Партизаны получили приказ оставаться гарнизонами городов, пока части Красной армии добивали противника на полуострове.
Ближе к полудню стало известно, что к городу едет Климент Ефремович Ворошилов.
Купрейшвили передал по телефону эту новость. Я услышал его задыхающийся, будто после сильного бега голос:
– Ворошилов!
Мы выбежали на улицу, и следом за нами со двора штаба повалили партизаны, крича:
– Ворошилов едет!
– Климент Ефремович!
– Маршал Ворошилов!
На тротуарах стало тесно от людей, все жадно смотрели на угол белокаменного домика, откуда должна была появиться машина Ворошилова.
И вот гул, подобный глухому гулу прибоя, волнисто пошел над головами.
Из-за поворота показалась машина. В ней сидел Ворошилов в защитном комбинезоне, чуть-чуть склонившись у ветрового стекла.
Партизаны ринулись на шоссе, запрудили улицу, и шофер, тормозя машину, тревожно бросил вопросительный взгляд в сторону Ворошилова. Маршал, разглядывая людей чуть прищуренными, внимательными глазами, сказал:
– Подождите.
Толпа увеличивалась. В какие-то две-три минуты узкая улица, огороженная каменными заборами, была запружена молчавшими от волнения людьми. Они глядели широко открытыми, изумленными глазами на человека, о котором они пели песни и которого еще ни разу не видели. Ворошилов понимал мысли этих разномастно и щедро вооруженных людей и любовно смотрел на них. На его седоватых с рыжинкой висках, видневшихся из-под полевой маршальской фуражки, перебегали солнечные блики. Тень от широкого запыленного козырька падала на его лицо, тронутое красноватым загаром.
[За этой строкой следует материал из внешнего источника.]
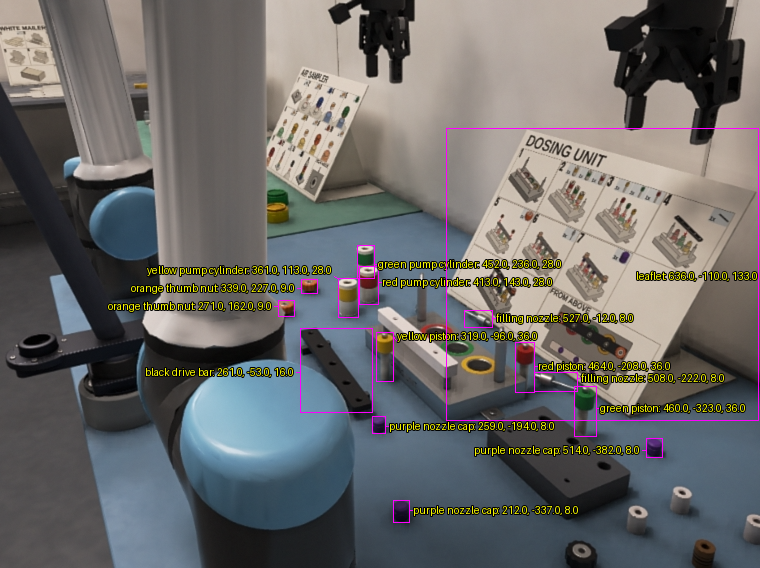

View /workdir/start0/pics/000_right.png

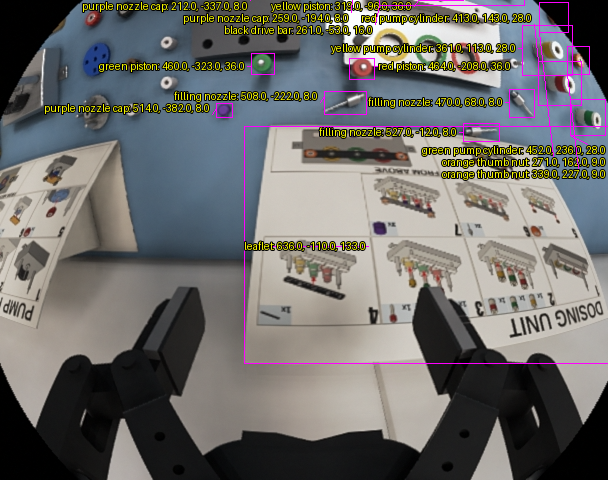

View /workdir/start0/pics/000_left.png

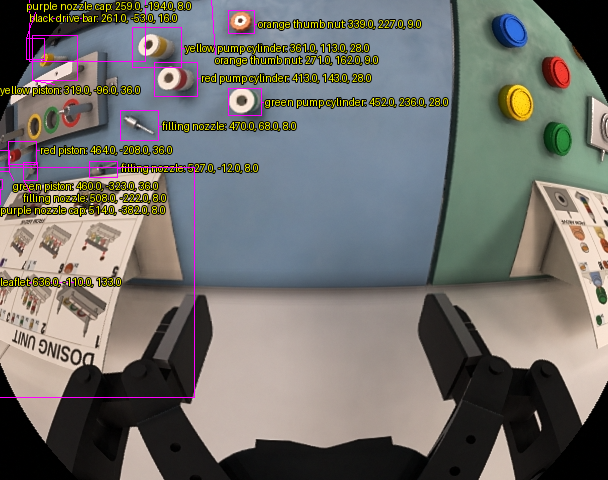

Всем было известно, что маршал Ворошилов был не только руководителем партизанского движения, возникшего в пределах оккупированной зоны, но и то, что он был уполномочен Ставкой Верховного Главнокомандования по координации боевых действий на южном стратегическом крыле фронта. Но самое волнующее было в сознании, что этот прославленный маршал, о котором они читали еще в детстве в учебниках и романах, к тому же еще хороший и добрый человек. И это последнее умилило всех до слез. Люди молчали, и Ворошилов взволнованно молчал. Глаза его чуть-чуть увлажнились, как бывает у сдержанных, сердечных людей.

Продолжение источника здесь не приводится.